Com certeza. A Blue Note, sem dúvida, e uma espanhola chamada Fresh Sound New Records. A Cleenfeed também tem vindo a suscitar o meu interesse, apesar de já ter muitos anos.

Uma capa preferida.

Aqui vão umas poucas, porque sou indeciso. Freddie Hubbard – Hub-Tones, Brad Mehldau – Largo, Bill Evans – Waltz for Debby.

Um disco do qual normalmente ninguém gosta e tens como tesouro.

Amália na Broadway.

Como tens arrumados os discos?

Ordem alfabética, tudo impecável. Arrumadíssimo – a arrumação nas prateleiras compensa o caos da minha mente.

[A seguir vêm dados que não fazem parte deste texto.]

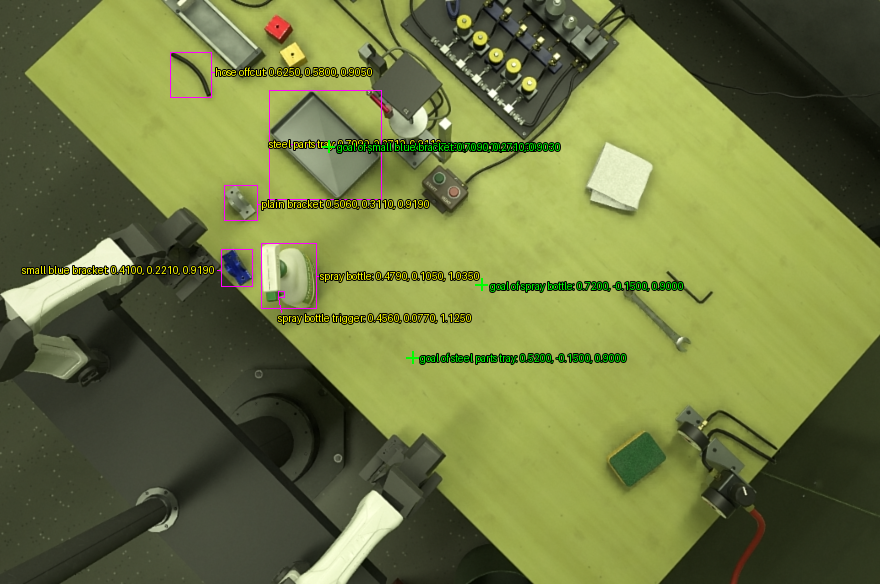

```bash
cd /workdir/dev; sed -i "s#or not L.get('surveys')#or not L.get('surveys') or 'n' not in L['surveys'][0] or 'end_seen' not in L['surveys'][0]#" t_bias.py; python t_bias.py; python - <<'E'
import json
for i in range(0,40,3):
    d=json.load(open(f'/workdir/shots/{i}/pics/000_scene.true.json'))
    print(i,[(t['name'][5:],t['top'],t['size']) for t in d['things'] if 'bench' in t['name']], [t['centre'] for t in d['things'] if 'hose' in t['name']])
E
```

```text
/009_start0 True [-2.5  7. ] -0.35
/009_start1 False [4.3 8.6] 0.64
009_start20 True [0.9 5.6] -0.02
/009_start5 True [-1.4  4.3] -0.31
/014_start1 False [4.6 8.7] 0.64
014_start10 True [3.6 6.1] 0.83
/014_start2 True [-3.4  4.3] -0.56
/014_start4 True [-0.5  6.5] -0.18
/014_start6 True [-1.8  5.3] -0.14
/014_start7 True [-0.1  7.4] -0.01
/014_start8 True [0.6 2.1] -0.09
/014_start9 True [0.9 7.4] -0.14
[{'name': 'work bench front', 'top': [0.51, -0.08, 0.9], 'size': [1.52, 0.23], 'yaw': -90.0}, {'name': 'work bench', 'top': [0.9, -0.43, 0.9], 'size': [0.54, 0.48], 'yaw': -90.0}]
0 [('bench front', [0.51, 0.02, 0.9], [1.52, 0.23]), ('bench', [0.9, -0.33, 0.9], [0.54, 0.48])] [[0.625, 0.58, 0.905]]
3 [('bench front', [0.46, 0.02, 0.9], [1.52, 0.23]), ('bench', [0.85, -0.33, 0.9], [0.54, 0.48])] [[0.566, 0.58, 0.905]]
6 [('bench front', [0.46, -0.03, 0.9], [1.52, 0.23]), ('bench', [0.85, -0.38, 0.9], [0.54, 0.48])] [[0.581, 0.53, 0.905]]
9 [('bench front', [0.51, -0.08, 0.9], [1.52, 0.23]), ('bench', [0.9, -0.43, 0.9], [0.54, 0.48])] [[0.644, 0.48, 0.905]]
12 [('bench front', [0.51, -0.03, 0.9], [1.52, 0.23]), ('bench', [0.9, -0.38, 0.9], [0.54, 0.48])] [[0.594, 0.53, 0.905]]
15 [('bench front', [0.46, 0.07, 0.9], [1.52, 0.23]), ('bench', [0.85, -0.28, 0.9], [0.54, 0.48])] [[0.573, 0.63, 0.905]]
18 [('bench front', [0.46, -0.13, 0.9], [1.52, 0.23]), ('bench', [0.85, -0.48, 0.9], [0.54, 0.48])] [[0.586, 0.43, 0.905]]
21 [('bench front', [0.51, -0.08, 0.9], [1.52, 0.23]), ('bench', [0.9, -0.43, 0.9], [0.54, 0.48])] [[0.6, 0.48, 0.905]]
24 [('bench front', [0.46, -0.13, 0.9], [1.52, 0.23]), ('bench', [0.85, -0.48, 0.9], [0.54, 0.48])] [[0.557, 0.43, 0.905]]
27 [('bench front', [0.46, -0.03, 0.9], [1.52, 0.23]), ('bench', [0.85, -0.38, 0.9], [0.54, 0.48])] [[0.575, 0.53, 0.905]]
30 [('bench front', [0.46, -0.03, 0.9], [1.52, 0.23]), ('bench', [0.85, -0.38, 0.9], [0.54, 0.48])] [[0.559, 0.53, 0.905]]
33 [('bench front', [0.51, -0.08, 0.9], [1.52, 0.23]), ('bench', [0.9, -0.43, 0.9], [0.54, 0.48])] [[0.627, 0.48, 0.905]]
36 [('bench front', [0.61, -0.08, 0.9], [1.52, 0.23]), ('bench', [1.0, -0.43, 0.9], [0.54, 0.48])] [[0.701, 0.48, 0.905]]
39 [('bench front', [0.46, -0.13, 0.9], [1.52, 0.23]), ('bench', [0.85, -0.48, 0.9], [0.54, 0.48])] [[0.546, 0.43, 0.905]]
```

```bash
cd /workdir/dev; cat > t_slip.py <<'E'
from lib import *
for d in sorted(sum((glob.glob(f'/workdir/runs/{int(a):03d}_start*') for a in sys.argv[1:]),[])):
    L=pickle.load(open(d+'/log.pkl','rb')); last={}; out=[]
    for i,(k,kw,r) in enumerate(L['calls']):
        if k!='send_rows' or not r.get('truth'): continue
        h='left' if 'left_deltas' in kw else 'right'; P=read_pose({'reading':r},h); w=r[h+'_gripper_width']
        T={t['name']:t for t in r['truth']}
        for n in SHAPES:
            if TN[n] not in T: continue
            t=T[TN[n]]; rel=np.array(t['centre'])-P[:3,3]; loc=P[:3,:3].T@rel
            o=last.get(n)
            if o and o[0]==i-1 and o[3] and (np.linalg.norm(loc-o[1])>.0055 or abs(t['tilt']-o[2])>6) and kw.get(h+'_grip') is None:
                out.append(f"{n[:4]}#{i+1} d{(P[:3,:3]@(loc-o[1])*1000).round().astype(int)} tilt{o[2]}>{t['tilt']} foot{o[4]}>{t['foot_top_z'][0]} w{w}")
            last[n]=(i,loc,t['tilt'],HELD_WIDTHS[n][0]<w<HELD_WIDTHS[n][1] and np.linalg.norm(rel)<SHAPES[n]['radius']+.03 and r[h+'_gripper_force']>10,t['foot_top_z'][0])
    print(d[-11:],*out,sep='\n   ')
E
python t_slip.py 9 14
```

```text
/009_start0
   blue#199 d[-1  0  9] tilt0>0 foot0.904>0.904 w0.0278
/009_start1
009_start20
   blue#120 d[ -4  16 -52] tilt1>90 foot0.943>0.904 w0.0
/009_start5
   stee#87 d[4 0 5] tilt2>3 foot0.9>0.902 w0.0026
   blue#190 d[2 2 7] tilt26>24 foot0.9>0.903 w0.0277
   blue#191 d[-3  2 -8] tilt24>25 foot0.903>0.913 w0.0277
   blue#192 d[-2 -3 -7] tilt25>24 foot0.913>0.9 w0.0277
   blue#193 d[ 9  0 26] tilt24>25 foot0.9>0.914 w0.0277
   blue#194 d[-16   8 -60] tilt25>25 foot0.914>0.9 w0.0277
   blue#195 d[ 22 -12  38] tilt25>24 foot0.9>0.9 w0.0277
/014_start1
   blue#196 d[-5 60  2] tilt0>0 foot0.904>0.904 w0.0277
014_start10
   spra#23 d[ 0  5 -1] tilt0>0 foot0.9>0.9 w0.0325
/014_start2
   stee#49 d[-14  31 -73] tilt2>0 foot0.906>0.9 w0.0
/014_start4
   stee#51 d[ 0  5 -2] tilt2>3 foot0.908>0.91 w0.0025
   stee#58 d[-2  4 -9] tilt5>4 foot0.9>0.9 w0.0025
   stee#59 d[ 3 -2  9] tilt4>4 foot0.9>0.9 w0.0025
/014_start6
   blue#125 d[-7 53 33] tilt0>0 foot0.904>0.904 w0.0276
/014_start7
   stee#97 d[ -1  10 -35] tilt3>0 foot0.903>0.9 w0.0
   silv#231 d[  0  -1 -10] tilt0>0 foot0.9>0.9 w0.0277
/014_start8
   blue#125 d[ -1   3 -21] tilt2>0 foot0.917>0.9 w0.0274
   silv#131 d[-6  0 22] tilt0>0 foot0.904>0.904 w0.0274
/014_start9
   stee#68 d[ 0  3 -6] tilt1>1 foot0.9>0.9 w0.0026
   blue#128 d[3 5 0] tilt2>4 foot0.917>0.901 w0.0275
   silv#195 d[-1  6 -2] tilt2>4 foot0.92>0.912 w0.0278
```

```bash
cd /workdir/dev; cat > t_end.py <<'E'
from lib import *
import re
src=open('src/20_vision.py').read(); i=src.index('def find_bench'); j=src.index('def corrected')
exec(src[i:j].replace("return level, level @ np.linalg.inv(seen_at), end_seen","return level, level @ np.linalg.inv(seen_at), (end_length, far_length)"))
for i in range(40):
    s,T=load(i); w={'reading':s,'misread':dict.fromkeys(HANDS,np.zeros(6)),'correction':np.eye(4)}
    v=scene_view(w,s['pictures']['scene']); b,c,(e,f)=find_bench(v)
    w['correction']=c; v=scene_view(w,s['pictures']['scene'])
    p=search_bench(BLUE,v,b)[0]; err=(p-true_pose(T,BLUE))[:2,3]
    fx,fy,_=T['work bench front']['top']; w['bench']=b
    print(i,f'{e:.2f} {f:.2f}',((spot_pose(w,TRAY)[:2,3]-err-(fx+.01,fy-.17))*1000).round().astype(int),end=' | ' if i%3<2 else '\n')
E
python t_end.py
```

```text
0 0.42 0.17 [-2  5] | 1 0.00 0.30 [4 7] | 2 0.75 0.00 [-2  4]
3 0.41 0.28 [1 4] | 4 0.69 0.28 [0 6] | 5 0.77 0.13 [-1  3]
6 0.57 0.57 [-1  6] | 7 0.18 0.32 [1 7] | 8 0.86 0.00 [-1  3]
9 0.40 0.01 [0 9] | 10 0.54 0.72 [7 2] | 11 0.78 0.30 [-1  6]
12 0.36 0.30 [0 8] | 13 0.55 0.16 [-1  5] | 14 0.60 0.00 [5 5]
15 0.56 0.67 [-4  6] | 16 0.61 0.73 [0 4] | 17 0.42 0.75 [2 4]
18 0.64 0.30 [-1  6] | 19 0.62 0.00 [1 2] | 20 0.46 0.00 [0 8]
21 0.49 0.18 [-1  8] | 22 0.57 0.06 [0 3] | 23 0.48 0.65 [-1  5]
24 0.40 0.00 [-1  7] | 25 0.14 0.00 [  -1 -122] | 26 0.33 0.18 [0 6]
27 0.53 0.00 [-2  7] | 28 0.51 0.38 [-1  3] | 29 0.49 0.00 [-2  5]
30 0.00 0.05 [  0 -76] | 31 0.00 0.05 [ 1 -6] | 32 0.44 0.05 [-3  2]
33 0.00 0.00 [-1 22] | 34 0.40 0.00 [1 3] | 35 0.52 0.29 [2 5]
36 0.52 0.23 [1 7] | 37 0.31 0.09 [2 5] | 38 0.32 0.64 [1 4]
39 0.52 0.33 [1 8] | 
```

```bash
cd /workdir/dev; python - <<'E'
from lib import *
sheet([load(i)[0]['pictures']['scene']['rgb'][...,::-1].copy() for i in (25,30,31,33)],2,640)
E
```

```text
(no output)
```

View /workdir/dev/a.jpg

Um artista que ainda tenhas por explorar…

Bach. Gostava de ter mais quatro vidas só para poder mergulhar devidamente na música desse senhor.

Um disco de que antes não gostasses e agora tens entre os preferidos.

Lembro-me de um concreto – Nat King Cole a cantar em espanhol. O meu pai adorava, e eu odiava. Era uma embirração como outra qualquer. Passou-me, felizmente, e ainda bem, porque a música é uma maravilha.

Em que discos pensavas quando criaste a “Balada Para Sophie” (onde há música e discos)?

Obviamente, muita coisa do Chopin, lembro-me de ouvir muitas vezes o Rubinstein – tenho uma caixa integral da BMG. Lembro-me que ouvi muitas vezes a Berceuse op.57 durante a escrita. O concerto em Sol do Ravel pela Martha Argerich, tem um papel importante no livro. As lendárias Variações Goldberg pelo Glenn Gould, especialmente a versão de 1981, mais lenta. Por outro lado, ouvi muito o Liberace, nomeadamente um vinil chamado Live at the Love and Music Festival, só o título é lindo.

Há discos que fixam histórias pessoais de quem os compra. Queres partilhar um desses discos e a respetiva história?

Volto ao início da conversa. O dia em que passaram o teledisco do Thriller no telejornal da RTP. Quando vi aquilo, fiquei aterrorizado, fascinado, intrigado – era mesmo pequeno, e tive um ataque de choro. O meu irmão Diogo acalmou-me e explicou-me que aquilo era tudo a fingir. No dia a seguir, fomos comprar o disco ao centro comercial Teteia, em Benfica – mal imaginava eu que o disco teria um papel tão importante na minha vida – que ia passar horas a transcrever os arranjos do Quincy Jones (para o Michael Jackson e para o Sinatra) e que o realizador do teledisco se tornaria um bom amigo que fez com que a minha BD fosse publicada fora de Portugal. Foi mesmo um momento determinante, esse, e, por mais controverso que seja o Michael Jackson, se não fosse esse disco provavelmente eu não faria música.

Um disco menos conhecido que recomendes…

A Little Touch of Shmilsson in the Night – Harry Nillson com arranjos do grande Gordon Jenkins.